219) wherein the learned Chief justice, speaking on behalf of the Court, has recognised an alienee from a karnavan of a tarwad and which alienation is ultimately set aside at the instance of a junior member, as a person satisfying the definition of 'tenant' in S.2 (d) (iii) of the Act. The reasoning of the learned Chief Justice in that case is that such an alienee under a transaction, which could be avoided by parties interested, must be deemed to be in possession of land under another person who continues to be the real owner of the property in respect of the voidable sale which had come into existence.
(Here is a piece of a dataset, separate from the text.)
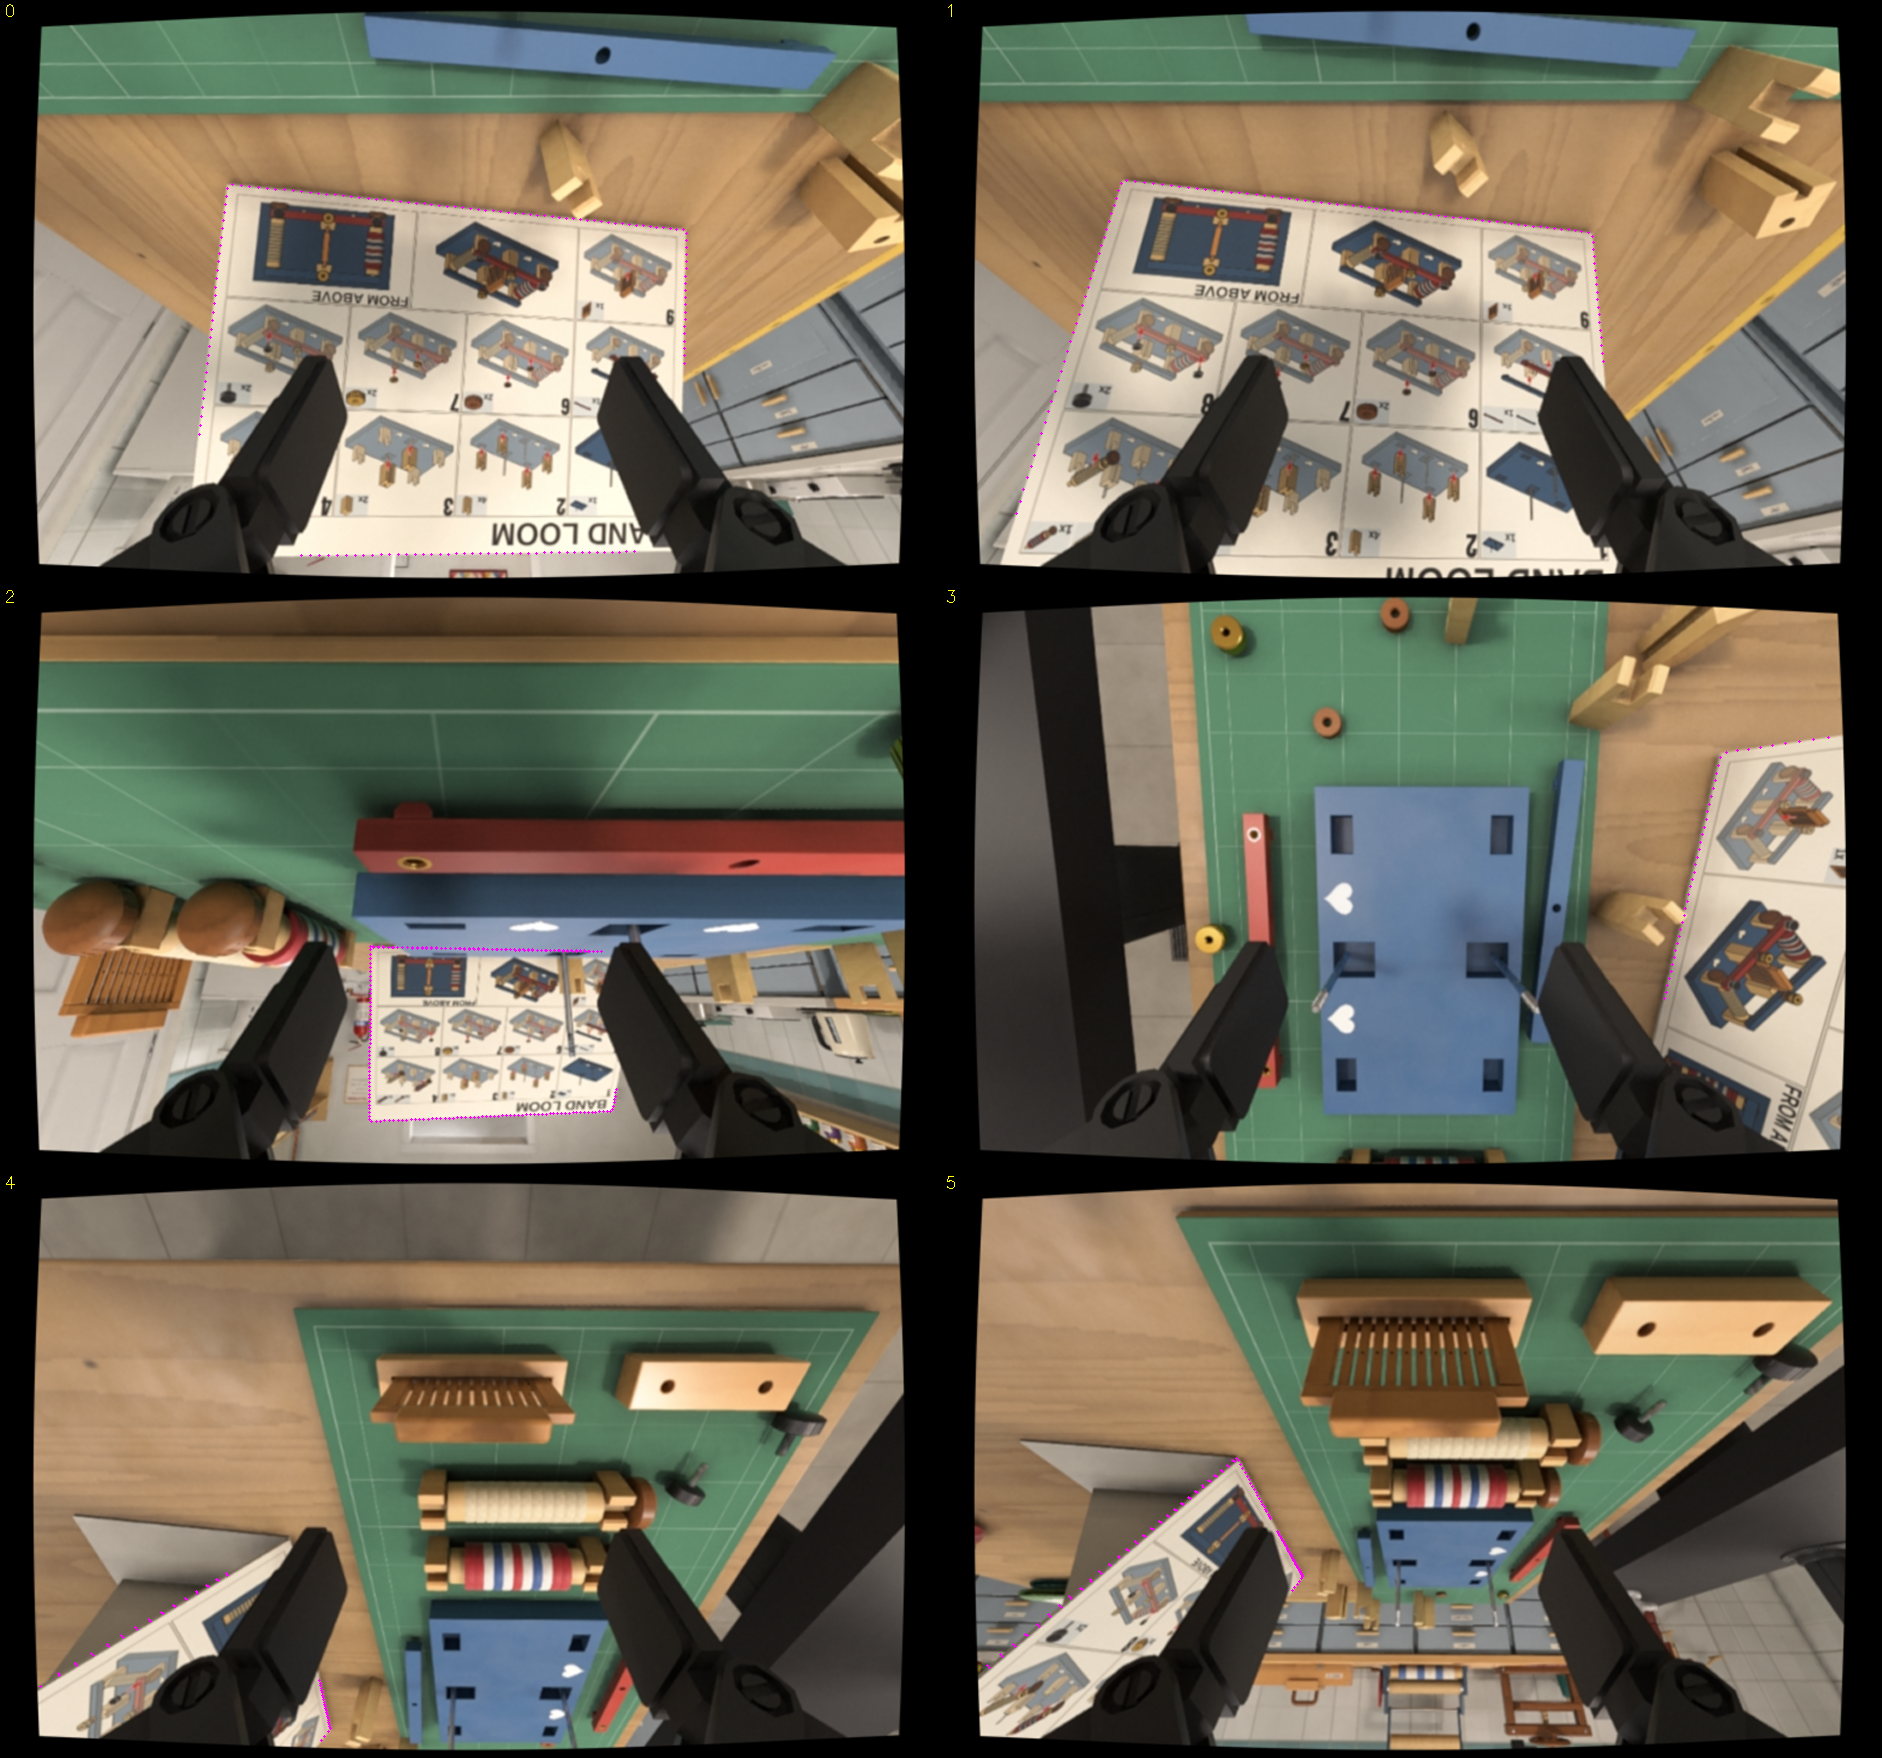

The further reasoning of the learned Chief Justice is that such a vendee, who has to surrender possession of the property under these circumstances, is to be considered a 'tenant' under S.2 (d) (iii) of the Act and any improvements effected by such vendee on the land covered by the sale must be taken to have been effected by him in the bona fide belief that he is entitled to make such improvements because of the existence of the sale in his favour. 11. In our opinion, that decision does not in any manner assist the appellant in this case at all. The appellant, as we have already pointed out is purchaser of property from a person who had no title to it whatsoever, and therefore the possession of the appellant under such a purchase has been without any right what soever. If that is so, the definition of the expression 'tenant' in S.2 (d) (iii) of the Act will not take in a person like the appellant. Therefore this contention of the learned counsel has also to be rejected. 12. The result is that this Second Appeal fails and is dismissed. But there will be no order as to costs. Allowed. Dismissed.